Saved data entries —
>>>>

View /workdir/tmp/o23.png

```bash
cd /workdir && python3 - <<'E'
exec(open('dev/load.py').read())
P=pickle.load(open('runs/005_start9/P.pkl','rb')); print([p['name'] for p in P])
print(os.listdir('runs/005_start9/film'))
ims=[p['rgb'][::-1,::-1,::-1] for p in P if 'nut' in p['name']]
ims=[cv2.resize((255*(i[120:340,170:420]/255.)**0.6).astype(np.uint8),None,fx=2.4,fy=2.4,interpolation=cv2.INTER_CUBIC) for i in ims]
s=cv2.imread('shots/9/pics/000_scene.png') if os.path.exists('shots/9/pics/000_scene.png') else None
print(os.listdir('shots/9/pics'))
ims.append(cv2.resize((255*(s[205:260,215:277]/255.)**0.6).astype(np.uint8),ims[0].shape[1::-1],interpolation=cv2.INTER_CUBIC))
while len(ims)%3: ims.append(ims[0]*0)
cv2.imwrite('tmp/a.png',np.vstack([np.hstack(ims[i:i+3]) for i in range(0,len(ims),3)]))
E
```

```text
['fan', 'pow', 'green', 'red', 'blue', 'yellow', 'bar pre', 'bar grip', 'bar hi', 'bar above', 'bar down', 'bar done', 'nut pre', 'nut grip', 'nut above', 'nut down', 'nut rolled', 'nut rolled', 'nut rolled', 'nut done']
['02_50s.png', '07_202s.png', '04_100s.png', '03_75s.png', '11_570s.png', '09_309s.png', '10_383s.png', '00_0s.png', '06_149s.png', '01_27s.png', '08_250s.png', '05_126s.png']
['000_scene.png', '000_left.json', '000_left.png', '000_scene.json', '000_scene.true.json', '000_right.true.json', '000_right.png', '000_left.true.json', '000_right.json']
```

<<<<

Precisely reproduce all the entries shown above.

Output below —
View /workdir/tmp/o23.png

```bash
cd /workdir && python3 - <<'E'
exec(open('dev/load.py').read())
P=pickle.load(open('runs/005_start9/P.pkl','rb')); print([p['name'] for p in P])
print(os.listdir('runs/005_start9/film'))
ims=[p['rgb'][::-1,::-1,::-1] for p in P if 'nut' in p['name']]
ims=[cv2.resize((255*(i[120:340,170:420]/255.)**0.6).astype(np.uint8),None,fx=2.4,fy=2.4,interpolation=cv2.INTER_CUBIC) for i in ims]
s=cv2.imread('shots/9/pics/000_scene.png') if os.path.exists('shots/9/pics/000_scene.png') else None
print(os.listdir('shots/9/pics'))
ims.append(cv2.resize((255*(s[205:260,215:277]/255.)**0.6).astype(np.uint8),ims[0].shape[1::-1],interpolation=cv2.INTER_CUBIC))
while len(ims)%3: ims.append(ims[0]*0)
cv2.imwrite('tmp/a.png',np.vstack([np.hstack(ims[i:i+3]) for i in range(0,len(ims),3)]))
E
```

```text
['fan', 'pow', 'green', 'red', 'blue', 'yellow', 'bar pre', 'bar grip', 'bar hi', 'bar above', 'bar down', 'bar done', 'nut pre', 'nut grip', 'nut above', 'nut down', 'nut rolled', 'nut rolled', 'nut rolled', 'nut done']
['02_50s.png', '07_202s.png', '04_100s.png', '03_75s.png', '11_570s.png', '09_309s.png', '10_383s.png', '00_0s.png', '06_149s.png', '01_27s.png', '08_250s.png', '05_126s.png']
['000_scene.png', '000_left.json', '000_left.png', '000_scene.json', '000_scene.true.json', '000_right.true.json', '000_right.png', '000_left.true.json', '000_right.json']
```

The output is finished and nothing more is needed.